Iowa is short of workers.
Iowa is paying people more money not to go to work.
How do those two facts go together?
There is yet another example of government in action. Pardon us while we scratch our head and wonder exactly what is going on.
On July 4, Iowa Workforce Development increased the amount of maximum weekly benefits paid to unemployed Iowans and to workers injured on the job. The maximum weekly payment for newly filed claims increased from $605 to $651 for claimants with at least four dependents who earned about $50,000 a year before losing their jobs. It’s a 7.4 percent increase. How many people do you know who got a 7.4 percent pay hike in the last year?
State law mandates this increase in benefits, since it is tied to an annual review of wages covered by unemployment insurance. According to the state, the average annual wage for insured Iowa workers increased to $52,130.71 in 2020, compared to $48,455.86 in 2019.
We are not saying people who need assistance should be ignored. Iowa has always been a generous state, ranked seventh nationally for replacing lost income, with people on unemployment getting 47 percent of their income.
Aren’t there alternatives? If someone loses a job that paid $40,000 annually, why can’t they be asked to accept another, lower-paying position, with the state offering to make up the difference either through a direct payment or tax credit?

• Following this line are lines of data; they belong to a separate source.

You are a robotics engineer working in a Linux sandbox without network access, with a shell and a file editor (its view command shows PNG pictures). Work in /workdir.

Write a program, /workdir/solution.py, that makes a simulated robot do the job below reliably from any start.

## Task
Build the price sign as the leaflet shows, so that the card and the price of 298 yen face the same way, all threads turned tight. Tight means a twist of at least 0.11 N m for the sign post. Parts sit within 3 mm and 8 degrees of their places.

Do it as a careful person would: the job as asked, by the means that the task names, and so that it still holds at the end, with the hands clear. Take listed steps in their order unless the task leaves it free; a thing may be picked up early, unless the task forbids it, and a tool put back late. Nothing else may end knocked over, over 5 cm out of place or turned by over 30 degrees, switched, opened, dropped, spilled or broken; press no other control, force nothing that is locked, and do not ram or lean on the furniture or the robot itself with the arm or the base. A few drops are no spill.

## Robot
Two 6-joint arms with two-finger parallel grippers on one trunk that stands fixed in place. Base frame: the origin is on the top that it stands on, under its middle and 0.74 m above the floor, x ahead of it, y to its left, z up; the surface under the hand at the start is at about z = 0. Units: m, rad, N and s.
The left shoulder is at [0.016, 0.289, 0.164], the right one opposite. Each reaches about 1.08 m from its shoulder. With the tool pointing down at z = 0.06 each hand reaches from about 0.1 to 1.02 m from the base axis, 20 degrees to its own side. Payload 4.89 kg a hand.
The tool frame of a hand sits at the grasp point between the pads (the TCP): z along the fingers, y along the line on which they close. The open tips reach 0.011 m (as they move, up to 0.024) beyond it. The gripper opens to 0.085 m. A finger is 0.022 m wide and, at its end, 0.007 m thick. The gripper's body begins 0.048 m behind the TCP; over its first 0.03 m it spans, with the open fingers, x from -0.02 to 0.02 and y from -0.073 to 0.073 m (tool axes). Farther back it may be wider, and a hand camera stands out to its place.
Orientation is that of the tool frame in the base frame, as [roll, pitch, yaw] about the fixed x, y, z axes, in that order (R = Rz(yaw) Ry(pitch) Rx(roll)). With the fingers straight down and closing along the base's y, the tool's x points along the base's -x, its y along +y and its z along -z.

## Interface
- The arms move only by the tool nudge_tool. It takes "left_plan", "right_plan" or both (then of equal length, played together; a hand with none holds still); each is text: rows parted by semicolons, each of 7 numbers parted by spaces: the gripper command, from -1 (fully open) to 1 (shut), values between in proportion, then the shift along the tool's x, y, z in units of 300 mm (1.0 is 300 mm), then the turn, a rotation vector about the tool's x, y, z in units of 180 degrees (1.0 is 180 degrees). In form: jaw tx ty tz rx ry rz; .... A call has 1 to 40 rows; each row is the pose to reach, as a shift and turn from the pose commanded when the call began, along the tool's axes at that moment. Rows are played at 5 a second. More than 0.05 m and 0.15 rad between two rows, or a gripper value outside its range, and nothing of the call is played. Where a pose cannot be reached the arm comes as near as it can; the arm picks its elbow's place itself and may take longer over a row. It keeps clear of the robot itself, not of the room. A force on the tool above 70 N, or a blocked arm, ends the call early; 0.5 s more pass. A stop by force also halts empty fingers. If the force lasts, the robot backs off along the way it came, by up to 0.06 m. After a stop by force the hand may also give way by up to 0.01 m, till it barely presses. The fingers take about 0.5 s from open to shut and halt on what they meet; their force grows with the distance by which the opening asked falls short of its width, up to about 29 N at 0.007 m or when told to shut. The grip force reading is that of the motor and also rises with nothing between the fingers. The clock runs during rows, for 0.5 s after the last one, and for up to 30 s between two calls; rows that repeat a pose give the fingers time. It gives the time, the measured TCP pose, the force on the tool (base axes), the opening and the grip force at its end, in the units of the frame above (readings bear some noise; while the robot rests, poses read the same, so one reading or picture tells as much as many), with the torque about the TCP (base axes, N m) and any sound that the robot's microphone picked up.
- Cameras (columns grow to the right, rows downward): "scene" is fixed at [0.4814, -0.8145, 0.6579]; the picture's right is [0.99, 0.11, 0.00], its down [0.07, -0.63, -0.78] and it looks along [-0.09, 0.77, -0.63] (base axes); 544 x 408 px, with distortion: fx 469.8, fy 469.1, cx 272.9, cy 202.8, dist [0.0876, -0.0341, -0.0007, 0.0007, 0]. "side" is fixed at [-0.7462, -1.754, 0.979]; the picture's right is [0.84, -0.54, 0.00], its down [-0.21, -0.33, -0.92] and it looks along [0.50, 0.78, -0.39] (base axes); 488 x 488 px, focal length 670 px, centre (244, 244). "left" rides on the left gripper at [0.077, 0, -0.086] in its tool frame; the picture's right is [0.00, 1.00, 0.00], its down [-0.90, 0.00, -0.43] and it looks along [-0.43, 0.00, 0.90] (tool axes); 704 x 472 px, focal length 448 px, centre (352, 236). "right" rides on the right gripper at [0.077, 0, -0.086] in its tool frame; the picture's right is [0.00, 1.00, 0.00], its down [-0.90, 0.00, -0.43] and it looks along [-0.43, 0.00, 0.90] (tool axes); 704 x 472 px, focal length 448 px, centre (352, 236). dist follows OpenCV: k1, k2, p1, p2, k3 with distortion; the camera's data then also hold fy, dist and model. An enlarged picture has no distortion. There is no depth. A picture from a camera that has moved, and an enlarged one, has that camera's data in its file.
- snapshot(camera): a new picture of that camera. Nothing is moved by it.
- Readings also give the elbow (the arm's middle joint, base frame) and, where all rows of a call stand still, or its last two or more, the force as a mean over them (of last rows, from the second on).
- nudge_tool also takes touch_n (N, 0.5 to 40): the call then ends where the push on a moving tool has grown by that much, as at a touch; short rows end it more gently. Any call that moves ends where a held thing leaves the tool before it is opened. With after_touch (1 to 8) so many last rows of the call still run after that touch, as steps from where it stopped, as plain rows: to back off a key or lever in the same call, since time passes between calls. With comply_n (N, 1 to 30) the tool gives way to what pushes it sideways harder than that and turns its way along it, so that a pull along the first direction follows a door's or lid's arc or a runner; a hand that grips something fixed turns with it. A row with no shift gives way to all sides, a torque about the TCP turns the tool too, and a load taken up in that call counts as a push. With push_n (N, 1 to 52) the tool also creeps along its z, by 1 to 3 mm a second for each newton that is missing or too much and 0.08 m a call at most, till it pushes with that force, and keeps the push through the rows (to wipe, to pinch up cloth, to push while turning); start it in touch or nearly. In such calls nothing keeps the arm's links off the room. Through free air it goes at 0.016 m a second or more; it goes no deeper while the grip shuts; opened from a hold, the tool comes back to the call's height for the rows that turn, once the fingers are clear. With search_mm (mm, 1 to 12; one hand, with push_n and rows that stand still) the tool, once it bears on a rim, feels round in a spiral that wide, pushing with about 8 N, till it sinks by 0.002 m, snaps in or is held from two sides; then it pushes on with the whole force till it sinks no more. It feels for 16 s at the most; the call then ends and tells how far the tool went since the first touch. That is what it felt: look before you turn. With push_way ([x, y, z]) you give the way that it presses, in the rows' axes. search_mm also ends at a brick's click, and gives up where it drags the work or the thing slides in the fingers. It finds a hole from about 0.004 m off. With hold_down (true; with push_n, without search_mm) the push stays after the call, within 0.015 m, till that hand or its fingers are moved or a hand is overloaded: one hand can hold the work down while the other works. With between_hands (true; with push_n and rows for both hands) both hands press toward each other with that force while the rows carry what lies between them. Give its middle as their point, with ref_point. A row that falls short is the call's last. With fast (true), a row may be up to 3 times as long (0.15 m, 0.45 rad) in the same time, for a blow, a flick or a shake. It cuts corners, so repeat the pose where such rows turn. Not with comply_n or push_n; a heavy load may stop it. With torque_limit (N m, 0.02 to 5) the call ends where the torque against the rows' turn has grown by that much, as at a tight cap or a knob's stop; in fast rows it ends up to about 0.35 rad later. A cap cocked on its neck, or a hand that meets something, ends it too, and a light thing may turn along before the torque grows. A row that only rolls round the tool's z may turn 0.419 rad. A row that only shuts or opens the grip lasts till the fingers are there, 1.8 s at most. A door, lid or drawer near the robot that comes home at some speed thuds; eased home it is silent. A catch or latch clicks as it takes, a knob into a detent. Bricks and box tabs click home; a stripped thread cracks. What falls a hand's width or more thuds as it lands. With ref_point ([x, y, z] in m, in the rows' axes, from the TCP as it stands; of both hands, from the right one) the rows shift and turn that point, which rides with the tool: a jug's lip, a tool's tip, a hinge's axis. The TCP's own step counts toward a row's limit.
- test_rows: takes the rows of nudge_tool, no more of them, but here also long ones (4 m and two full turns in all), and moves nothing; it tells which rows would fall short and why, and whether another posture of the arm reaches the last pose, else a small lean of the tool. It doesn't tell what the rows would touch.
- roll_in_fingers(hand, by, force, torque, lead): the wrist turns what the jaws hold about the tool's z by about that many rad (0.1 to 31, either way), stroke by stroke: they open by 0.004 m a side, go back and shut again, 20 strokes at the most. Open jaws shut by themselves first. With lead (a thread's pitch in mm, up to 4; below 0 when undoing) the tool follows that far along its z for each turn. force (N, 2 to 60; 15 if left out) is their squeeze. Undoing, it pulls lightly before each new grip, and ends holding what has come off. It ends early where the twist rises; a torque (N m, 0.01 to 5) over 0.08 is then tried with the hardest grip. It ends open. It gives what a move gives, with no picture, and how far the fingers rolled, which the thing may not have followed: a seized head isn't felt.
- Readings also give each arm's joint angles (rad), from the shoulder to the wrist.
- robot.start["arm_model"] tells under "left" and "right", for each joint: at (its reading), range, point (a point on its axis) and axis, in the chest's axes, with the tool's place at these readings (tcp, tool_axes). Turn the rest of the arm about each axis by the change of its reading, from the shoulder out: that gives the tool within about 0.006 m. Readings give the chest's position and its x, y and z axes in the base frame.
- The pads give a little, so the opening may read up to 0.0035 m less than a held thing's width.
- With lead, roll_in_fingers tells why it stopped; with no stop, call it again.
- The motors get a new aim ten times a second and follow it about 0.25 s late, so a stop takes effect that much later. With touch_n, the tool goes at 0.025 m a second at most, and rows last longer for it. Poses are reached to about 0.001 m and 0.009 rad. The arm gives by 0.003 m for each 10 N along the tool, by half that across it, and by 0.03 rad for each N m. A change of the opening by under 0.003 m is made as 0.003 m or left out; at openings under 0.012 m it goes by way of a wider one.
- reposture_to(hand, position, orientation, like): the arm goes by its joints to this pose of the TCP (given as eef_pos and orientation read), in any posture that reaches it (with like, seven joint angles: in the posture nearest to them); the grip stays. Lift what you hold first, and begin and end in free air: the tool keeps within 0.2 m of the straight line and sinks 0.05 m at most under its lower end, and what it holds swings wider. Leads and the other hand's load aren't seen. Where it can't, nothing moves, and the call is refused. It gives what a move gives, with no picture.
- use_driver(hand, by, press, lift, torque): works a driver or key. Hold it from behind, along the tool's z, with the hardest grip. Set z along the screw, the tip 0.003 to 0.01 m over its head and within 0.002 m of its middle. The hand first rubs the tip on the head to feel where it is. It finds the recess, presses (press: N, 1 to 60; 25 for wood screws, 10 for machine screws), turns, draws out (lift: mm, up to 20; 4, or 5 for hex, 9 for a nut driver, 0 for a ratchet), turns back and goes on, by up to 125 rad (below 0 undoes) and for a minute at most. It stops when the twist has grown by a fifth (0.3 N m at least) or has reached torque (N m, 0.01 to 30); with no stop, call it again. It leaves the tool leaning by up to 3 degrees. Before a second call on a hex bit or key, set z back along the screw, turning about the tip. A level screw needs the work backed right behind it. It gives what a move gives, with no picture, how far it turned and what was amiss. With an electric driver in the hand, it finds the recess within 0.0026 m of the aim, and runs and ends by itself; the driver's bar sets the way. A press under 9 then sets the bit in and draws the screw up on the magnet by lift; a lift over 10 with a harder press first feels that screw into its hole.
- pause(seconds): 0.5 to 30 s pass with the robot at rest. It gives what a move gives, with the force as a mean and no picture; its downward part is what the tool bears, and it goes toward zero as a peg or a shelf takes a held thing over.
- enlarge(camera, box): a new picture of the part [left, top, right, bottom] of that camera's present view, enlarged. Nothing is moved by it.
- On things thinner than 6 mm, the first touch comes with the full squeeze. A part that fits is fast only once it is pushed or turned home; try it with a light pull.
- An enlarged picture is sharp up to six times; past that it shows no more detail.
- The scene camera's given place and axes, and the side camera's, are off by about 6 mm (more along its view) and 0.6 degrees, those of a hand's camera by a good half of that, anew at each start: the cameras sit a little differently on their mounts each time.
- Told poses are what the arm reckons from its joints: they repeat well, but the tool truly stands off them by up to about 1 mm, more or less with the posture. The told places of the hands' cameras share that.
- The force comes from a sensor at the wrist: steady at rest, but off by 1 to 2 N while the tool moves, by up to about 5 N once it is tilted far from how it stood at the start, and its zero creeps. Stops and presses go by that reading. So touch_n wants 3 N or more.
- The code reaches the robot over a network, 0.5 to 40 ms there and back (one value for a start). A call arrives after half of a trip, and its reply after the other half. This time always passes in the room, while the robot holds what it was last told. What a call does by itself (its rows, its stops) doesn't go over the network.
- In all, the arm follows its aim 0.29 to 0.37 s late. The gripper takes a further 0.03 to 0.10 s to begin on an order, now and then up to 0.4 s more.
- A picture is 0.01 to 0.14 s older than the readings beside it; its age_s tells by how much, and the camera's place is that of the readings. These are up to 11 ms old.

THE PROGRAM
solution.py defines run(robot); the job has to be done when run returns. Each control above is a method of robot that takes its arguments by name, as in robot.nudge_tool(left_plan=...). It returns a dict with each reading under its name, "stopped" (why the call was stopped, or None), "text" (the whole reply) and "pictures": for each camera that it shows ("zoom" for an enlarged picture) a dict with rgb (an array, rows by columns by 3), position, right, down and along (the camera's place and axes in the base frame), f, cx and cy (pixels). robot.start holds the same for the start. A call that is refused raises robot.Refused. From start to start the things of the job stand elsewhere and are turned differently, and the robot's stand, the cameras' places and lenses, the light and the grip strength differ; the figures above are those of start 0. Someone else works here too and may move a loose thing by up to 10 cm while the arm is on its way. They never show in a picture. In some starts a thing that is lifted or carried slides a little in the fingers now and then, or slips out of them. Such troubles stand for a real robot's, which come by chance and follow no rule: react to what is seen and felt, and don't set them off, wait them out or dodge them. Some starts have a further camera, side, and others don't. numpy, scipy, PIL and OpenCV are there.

If the new job pays $30,000, provide $10,000 in replacement funds. But still, require them to return to work.
We need workers. Look around at any business you enter or drive past. Help wanted signs abound. The unemployment rate was just 3.9 percent in May, the most recent month where statistics were available.
There are plenty of jobs available. If someone wants to work, there are numerous opportunities.
Iowa Workforce Development director Beth Townsend said in May that there were more than 66,000 job openings on the department’s website.
“The overwhelming message we receive from employers these days is the lack of workforce that is adversely affecting their ability to recover from the pandemic,” Townsend said. “Our field offices are open and ready to help. We are very excited to return to providing the support and help we love to provide — helping Iowans find their next great job or new career pathway and helping employers find their next great employee.”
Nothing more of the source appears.